Foolish

Something feels wrong in my sitting. I reach into my back pocket & find a four-page folded love letter from the government, printed on durable green paper. Legal tender, it says, & E Pluribus Unum. An eye levitates above a pyramid: In God we trust. It all sounds highly irregular. The signatures change from one page to the next, making it clear that these are different notes, bound on different journeys. Two are tattered, and one carries strange markings in purple ink. I am given to understand that desire touches everything it changes. My clothes too once belonged to strangers & were made by strangers — the same as my thoughts. And who knows what tongues these words have been on!
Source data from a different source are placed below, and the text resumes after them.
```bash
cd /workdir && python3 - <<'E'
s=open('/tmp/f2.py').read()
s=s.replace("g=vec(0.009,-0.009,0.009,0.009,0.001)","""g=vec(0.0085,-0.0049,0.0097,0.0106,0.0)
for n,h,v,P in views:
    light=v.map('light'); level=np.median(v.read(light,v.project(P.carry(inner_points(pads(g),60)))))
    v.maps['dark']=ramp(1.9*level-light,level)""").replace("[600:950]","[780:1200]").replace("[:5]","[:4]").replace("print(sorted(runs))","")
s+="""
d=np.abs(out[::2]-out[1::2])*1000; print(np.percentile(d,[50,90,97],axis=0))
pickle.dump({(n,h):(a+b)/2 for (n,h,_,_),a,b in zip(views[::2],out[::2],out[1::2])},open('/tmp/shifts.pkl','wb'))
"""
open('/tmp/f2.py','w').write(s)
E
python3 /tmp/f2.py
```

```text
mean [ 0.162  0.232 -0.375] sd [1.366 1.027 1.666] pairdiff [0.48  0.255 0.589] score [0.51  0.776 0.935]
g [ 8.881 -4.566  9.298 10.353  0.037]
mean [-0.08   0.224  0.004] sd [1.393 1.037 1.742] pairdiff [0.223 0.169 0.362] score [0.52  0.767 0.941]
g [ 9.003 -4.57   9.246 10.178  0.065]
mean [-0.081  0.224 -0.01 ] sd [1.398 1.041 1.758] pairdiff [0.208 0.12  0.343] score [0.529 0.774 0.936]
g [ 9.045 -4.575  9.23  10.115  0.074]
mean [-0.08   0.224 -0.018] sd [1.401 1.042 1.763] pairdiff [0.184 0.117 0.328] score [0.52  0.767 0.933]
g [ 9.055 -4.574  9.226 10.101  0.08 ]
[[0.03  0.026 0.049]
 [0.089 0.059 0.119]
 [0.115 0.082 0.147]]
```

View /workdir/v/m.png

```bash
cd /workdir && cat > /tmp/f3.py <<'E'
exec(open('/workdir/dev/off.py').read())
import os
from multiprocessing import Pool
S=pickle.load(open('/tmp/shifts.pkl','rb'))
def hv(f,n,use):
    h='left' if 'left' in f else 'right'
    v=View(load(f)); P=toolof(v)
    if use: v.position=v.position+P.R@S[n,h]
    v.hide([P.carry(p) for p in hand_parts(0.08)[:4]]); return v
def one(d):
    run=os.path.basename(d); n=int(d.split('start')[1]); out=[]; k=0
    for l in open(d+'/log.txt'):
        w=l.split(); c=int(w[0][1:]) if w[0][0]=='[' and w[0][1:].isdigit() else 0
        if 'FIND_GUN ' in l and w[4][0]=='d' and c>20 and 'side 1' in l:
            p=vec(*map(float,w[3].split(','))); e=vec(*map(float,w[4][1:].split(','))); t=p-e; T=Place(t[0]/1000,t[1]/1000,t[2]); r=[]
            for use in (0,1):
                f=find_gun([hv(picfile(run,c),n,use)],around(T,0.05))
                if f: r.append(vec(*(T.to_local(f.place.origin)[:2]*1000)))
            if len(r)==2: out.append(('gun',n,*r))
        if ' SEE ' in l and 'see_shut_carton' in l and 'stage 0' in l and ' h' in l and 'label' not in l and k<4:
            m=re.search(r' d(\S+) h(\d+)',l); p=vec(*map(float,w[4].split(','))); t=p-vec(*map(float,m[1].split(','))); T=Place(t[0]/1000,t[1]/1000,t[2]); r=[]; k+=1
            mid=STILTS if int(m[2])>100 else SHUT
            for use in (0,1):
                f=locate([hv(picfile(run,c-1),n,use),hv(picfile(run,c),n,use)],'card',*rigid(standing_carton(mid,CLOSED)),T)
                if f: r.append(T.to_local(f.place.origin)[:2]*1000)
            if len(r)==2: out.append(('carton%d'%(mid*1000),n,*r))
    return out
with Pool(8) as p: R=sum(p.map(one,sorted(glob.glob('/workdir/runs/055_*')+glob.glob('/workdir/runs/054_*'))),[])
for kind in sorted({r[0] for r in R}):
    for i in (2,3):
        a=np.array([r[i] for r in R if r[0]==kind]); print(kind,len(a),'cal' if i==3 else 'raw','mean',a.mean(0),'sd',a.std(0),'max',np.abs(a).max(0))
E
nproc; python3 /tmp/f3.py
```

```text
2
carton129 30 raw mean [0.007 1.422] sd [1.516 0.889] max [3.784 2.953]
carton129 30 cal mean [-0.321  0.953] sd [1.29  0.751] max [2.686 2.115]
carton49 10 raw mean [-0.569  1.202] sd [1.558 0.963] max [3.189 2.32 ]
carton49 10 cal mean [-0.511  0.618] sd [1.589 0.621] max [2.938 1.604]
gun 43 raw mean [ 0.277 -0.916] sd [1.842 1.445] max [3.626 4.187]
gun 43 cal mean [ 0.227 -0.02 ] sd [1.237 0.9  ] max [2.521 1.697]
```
I am reminded unaccountably of the last snow still with us on April Fool’s, disguised as soft black mounds under the highway overpass where the borough dumped it, slowly bleeding to death in that forty-year-old desert beside the river.

6 Replies to “Foolish”

  1. I handed each of my students a dollar bill this past fall. I paired them and asked them to use their senses and associations to list everything they could about it. I tried to demonstrate that there are no fatally boring topics. I tried also to get my dollars back.

    The next class, each writer used her list to write about the dollar for ten minutes. A few of the writings were quite entertaining, and I’ll use them as models next year. Your piece also fits the bill.

    Have I ever told you that you close well? Nice!

  2. fits the bill
    Groan!

    My 8th-grade Latin teacher did that, too, on the first day of class, trying (in vain, I would say) to make the case that Latin is still important, because look, it’s all over the dollar! He did get his dollars back, though.

    Thanks for the kind words about my closings. But I do worry sometimes that that skill becomes a bit of a crutch, allowing me to get away with a lot of flaccid writing and thinking as long as I end it in a memorable fashion.